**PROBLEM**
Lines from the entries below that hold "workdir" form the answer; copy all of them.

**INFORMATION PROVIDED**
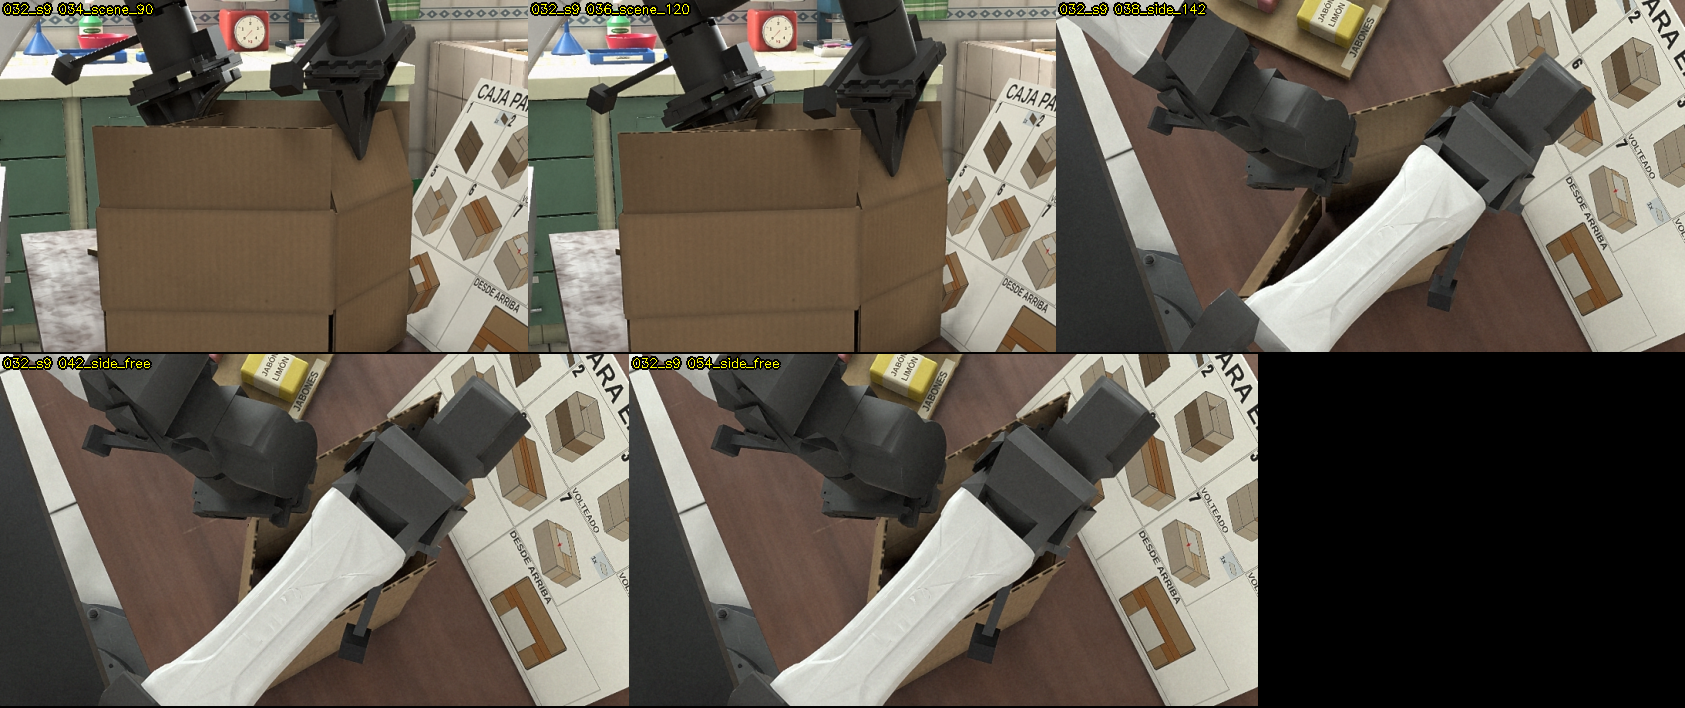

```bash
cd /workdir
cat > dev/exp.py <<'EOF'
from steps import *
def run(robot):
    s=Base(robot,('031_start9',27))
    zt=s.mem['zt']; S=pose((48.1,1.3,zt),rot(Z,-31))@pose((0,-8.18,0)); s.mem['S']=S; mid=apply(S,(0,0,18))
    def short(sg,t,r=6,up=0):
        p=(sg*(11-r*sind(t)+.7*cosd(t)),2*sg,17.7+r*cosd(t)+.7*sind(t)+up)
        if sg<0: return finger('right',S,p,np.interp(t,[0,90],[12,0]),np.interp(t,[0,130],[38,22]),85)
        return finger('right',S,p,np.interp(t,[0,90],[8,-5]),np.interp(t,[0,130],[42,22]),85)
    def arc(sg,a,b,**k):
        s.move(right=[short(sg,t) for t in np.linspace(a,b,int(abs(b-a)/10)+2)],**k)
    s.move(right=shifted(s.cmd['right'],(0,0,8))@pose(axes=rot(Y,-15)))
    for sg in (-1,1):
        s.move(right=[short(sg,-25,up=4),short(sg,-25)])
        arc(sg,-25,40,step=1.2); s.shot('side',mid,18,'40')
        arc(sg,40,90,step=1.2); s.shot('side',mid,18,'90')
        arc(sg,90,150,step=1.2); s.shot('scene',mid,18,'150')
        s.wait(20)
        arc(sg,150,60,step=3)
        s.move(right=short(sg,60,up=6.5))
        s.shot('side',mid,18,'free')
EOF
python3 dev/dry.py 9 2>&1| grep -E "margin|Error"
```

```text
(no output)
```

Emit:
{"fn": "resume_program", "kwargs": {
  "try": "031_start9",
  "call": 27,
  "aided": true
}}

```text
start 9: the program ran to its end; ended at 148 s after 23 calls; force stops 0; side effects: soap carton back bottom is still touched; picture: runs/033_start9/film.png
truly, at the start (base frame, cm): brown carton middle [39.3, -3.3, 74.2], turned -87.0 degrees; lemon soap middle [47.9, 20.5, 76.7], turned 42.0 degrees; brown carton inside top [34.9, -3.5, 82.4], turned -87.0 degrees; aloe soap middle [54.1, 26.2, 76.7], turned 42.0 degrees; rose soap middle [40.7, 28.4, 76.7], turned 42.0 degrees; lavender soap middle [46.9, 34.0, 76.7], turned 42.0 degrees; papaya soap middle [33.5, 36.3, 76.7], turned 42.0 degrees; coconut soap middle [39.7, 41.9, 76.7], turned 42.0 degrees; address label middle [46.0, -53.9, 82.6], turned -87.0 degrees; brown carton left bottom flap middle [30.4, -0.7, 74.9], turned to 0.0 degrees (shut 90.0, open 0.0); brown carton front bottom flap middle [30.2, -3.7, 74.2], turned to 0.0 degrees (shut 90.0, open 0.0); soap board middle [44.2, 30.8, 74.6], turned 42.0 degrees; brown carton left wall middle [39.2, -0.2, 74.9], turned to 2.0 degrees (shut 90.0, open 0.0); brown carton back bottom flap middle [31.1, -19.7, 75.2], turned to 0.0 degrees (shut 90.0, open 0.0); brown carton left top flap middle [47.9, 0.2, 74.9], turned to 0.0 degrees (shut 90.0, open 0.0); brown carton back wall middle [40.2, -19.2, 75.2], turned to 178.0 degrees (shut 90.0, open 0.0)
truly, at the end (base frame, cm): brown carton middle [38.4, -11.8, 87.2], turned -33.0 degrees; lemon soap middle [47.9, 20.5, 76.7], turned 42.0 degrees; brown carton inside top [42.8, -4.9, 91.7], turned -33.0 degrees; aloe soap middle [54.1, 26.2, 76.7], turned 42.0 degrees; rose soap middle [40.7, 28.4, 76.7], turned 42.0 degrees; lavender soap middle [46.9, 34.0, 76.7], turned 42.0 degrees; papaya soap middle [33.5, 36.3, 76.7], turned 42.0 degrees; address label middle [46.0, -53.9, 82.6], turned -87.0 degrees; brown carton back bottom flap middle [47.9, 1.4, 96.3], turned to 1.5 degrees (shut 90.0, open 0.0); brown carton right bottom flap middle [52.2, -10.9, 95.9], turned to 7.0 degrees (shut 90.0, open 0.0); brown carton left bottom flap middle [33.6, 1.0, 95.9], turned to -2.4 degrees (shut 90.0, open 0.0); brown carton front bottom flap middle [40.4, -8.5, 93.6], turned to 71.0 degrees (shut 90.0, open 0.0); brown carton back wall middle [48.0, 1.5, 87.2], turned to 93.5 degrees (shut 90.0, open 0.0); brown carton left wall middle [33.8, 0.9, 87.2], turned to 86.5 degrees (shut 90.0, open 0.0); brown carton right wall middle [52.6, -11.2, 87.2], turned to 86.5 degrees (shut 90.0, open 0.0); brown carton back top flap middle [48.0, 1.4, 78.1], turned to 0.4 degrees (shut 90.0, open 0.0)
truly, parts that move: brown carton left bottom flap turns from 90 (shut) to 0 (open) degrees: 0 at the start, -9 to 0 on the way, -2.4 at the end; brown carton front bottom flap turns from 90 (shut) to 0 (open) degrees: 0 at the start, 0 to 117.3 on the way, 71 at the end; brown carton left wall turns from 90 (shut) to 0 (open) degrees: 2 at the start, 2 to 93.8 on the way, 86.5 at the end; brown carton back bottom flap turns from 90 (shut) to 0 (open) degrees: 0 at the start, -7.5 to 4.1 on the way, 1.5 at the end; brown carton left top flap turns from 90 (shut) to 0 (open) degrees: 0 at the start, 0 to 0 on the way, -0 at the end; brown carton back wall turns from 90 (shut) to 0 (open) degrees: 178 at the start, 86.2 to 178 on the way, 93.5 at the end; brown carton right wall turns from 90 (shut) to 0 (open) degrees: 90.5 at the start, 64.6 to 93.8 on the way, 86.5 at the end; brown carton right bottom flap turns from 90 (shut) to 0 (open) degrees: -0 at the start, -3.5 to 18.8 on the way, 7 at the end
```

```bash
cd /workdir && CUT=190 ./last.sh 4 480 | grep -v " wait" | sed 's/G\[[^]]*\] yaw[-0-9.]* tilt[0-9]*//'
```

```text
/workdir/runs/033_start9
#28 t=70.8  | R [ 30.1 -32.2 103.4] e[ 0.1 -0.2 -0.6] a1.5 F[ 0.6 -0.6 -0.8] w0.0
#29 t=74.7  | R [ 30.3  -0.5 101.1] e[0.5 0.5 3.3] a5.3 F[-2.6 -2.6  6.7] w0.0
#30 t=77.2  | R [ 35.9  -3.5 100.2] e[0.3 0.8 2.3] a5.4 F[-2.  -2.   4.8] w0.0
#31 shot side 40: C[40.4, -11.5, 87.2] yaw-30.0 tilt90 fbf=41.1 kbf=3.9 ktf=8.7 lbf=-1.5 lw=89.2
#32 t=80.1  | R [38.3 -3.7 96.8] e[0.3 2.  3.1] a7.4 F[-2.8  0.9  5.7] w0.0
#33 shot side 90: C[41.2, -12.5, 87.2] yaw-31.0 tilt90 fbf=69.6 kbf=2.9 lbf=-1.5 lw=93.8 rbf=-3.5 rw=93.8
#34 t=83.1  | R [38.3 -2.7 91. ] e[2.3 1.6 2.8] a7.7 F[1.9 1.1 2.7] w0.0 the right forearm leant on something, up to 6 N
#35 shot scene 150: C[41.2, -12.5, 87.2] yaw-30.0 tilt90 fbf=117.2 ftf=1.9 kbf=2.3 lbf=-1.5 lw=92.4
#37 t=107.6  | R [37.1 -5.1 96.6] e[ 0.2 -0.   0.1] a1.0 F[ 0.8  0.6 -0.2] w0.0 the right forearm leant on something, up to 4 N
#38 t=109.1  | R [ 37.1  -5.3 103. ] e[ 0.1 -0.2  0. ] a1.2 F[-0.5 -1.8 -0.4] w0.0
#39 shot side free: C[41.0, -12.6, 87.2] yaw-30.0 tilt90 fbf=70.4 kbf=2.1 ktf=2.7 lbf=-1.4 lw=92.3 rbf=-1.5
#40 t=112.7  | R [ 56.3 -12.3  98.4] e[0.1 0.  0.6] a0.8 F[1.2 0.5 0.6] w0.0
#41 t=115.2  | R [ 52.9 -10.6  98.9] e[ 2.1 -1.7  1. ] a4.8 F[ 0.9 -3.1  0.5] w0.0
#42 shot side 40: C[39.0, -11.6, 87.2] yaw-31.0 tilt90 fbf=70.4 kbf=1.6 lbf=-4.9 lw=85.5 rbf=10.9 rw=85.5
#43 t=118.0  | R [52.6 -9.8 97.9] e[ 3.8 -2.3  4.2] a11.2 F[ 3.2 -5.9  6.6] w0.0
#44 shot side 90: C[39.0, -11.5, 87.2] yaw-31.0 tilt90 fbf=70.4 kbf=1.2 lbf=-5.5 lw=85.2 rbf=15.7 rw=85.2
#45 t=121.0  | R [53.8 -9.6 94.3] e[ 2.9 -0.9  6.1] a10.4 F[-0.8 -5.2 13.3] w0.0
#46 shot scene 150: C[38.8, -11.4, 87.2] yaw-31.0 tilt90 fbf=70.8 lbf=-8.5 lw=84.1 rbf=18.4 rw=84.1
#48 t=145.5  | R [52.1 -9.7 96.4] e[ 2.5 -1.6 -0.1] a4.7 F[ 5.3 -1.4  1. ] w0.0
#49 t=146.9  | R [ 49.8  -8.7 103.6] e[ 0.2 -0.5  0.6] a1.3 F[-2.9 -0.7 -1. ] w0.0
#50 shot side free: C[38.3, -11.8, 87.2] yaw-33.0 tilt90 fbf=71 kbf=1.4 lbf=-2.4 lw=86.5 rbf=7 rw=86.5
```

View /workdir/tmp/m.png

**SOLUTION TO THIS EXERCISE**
cd /workdir
cd /workdir && CUT=190 ./last.sh 4 480 | grep -v " wait" | sed 's/G\[[^]]*\] yaw[-0-9.]* tilt[0-9]*//'
/workdir/runs/033_start9
View /workdir/tmp/m.png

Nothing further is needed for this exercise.